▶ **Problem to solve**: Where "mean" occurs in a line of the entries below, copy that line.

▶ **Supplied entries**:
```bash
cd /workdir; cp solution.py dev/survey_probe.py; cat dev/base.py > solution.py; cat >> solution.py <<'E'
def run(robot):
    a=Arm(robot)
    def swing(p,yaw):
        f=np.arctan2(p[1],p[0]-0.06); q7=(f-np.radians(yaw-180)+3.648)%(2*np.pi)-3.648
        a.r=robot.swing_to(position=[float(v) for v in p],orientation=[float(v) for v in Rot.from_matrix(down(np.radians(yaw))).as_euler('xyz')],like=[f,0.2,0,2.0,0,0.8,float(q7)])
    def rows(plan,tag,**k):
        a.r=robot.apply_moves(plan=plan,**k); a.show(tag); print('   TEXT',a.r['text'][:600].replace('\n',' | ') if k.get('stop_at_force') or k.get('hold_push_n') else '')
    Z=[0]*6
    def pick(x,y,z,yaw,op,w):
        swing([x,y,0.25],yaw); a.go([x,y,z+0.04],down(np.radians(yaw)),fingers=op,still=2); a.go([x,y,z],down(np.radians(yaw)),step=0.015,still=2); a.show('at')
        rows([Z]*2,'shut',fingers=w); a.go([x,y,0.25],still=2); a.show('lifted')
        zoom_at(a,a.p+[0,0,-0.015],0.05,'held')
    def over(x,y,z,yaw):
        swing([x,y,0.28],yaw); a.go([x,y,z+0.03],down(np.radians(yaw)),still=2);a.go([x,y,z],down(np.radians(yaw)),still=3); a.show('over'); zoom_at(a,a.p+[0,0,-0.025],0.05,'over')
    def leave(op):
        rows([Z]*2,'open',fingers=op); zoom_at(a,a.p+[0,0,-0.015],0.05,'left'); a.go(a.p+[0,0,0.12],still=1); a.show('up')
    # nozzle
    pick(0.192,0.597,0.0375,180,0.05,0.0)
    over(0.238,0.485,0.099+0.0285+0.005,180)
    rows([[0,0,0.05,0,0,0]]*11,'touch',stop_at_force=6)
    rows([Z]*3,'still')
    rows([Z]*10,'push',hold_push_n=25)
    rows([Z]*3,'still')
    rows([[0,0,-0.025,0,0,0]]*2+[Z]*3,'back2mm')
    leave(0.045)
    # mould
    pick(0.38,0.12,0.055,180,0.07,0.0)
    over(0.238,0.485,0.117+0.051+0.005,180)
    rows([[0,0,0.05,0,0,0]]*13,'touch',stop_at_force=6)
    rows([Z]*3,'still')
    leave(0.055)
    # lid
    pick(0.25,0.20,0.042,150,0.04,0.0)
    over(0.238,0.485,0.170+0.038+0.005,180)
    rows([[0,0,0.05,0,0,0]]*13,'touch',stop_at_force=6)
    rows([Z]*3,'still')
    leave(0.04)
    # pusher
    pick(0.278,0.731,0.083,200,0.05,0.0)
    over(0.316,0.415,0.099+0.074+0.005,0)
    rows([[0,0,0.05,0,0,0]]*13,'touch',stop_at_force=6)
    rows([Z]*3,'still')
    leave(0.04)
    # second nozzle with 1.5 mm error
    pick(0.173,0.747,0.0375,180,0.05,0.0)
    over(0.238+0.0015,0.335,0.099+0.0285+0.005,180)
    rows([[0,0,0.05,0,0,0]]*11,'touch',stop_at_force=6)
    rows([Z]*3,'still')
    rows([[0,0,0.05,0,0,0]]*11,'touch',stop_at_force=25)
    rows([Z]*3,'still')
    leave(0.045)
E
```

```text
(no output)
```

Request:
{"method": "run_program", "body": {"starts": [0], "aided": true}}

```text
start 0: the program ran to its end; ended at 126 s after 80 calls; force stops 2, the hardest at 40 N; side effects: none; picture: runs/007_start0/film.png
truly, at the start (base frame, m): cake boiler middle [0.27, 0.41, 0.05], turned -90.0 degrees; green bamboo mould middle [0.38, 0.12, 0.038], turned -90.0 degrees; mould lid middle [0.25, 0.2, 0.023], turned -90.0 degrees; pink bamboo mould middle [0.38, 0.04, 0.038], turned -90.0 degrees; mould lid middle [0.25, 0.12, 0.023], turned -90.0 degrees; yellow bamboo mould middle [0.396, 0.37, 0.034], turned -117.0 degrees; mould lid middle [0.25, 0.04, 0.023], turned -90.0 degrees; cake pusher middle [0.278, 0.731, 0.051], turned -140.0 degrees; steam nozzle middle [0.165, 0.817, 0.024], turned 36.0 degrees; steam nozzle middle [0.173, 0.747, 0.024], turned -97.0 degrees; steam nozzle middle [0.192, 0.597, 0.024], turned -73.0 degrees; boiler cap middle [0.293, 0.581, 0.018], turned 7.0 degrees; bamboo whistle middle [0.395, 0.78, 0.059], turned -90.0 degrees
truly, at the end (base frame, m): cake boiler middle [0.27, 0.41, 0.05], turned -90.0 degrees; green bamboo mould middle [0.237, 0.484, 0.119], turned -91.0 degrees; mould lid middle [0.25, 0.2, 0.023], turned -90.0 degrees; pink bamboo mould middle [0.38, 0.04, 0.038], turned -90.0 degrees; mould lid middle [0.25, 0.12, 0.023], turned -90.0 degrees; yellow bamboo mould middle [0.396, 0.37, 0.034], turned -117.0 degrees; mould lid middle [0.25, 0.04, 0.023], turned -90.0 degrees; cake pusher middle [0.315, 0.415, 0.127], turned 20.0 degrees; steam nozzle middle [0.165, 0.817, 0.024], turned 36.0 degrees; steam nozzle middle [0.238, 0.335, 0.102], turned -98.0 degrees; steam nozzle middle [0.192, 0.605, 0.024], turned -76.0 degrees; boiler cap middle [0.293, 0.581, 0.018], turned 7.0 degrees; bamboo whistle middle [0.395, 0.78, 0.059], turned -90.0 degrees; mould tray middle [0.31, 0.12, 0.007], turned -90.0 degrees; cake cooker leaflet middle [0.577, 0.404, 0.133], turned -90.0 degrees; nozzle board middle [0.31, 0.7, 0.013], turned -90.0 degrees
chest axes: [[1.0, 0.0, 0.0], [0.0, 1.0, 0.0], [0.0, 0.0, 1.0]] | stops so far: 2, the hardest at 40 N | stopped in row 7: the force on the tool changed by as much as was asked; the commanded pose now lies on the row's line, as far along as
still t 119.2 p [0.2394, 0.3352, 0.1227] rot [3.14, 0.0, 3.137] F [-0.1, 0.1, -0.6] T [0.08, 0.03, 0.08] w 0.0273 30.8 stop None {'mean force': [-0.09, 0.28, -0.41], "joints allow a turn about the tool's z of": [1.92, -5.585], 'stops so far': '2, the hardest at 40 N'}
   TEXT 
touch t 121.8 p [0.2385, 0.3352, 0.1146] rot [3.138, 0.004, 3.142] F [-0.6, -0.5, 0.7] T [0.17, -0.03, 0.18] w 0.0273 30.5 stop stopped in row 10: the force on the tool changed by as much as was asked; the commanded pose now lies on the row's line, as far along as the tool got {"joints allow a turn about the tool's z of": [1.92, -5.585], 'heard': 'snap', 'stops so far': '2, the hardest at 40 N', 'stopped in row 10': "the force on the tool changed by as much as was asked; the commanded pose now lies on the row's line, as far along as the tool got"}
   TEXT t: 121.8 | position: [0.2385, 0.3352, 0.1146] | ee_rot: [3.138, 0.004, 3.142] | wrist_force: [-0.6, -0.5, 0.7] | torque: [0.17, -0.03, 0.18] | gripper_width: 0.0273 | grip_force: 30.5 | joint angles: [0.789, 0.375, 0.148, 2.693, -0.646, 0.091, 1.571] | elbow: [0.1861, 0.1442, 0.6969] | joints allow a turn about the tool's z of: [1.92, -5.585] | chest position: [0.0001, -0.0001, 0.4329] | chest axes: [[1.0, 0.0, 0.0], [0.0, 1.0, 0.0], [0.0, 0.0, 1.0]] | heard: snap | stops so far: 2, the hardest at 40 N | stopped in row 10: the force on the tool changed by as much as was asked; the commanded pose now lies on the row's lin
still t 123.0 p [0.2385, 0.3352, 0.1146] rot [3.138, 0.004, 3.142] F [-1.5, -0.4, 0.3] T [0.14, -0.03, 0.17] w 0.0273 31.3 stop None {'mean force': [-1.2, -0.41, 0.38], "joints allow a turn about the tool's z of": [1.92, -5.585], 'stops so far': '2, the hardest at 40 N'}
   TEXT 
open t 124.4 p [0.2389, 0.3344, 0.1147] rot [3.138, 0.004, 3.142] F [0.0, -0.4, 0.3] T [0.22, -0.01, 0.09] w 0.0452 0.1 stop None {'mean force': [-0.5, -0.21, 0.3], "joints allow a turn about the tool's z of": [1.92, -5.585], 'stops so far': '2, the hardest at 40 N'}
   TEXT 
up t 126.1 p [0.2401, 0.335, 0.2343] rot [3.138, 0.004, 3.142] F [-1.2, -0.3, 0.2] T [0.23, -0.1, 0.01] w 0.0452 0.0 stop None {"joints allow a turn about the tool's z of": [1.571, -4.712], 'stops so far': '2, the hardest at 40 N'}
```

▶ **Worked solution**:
still t 119.2 p [0.2394, 0.3352, 0.1227] rot [3.14, 0.0, 3.137] F [-0.1, 0.1, -0.6] T [0.08, 0.03, 0.08] w 0.0273 30.8 stop None {'mean force': [-0.09, 0.28, -0.41], "joints allow a turn about the tool's z of": [1.92, -5.585], 'stops so far': '2, the hardest at 40 N'}
still t 123.0 p [0.2385, 0.3352, 0.1146] rot [3.138, 0.004, 3.142] F [-1.5, -0.4, 0.3] T [0.14, -0.03, 0.17] w 0.0273 31.3 stop None {'mean force': [-1.2, -0.41, 0.38], "joints allow a turn about the tool's z of": [1.92, -5.585], 'stops so far': '2, the hardest at 40 N'}
open t 124.4 p [0.2389, 0.3344, 0.1147] rot [3.138, 0.004, 3.142] F [0.0, -0.4, 0.3] T [0.22, -0.01, 0.09] w 0.0452 0.1 stop None {'mean force': [-0.5, -0.21, 0.3], "joints allow a turn about the tool's z of": [1.92, -5.585], 'stops so far': '2, the hardest at 40 N'}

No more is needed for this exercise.